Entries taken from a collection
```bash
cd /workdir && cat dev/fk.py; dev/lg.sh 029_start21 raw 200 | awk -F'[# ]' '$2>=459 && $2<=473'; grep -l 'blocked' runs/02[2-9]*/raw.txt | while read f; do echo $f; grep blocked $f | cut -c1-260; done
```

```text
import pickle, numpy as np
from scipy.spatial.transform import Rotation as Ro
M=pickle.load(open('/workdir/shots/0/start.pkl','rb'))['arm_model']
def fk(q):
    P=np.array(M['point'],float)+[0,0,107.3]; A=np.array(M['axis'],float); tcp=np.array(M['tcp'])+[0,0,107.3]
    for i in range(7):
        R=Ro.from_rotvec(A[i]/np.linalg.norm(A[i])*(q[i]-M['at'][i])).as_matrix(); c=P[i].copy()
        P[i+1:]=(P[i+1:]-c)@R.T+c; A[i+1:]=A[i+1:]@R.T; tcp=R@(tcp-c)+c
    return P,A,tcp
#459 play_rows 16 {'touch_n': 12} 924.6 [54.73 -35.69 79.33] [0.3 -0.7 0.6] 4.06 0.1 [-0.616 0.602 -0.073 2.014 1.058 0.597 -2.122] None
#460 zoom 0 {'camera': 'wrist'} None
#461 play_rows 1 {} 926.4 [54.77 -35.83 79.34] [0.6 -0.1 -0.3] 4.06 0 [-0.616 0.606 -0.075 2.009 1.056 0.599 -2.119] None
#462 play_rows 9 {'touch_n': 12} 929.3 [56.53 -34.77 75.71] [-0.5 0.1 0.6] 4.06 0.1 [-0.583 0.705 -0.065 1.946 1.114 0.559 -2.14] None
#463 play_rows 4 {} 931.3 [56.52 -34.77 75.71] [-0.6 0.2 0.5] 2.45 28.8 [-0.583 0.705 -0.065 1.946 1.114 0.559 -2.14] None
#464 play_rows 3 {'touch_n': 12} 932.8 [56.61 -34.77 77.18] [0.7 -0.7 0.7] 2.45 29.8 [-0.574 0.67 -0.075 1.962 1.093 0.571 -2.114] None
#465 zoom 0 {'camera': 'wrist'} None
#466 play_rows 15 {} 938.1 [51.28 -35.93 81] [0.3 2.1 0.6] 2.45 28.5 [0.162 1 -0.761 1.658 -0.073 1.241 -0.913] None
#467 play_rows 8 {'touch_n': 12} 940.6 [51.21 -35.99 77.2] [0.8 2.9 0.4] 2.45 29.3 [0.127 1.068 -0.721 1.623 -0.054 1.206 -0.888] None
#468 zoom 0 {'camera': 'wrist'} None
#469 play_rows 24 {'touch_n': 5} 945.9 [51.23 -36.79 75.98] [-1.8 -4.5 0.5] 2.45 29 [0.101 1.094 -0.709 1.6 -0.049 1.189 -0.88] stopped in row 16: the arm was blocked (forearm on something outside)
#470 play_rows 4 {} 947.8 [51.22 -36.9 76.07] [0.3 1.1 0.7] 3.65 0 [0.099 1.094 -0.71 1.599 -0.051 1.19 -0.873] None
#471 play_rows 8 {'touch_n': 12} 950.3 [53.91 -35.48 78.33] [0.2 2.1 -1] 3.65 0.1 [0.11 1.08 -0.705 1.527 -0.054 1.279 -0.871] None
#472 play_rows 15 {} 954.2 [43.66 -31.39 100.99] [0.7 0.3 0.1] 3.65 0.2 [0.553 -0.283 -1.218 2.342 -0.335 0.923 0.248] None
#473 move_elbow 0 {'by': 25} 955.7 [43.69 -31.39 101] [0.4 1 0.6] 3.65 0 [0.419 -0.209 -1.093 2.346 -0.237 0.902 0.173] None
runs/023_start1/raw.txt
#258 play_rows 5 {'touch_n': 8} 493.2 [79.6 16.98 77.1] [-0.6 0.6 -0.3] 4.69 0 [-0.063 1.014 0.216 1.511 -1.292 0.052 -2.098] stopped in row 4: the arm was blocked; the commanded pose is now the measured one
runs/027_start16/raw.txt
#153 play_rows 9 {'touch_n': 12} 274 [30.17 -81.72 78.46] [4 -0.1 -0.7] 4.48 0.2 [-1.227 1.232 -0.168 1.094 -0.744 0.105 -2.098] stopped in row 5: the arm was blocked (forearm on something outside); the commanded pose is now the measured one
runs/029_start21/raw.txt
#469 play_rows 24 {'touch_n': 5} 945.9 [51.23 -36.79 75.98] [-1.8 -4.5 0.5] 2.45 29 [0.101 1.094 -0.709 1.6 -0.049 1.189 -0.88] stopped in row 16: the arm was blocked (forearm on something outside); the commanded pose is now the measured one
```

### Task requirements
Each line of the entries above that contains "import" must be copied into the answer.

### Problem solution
import pickle, numpy as np
from scipy.spatial.transform import Rotation as Ro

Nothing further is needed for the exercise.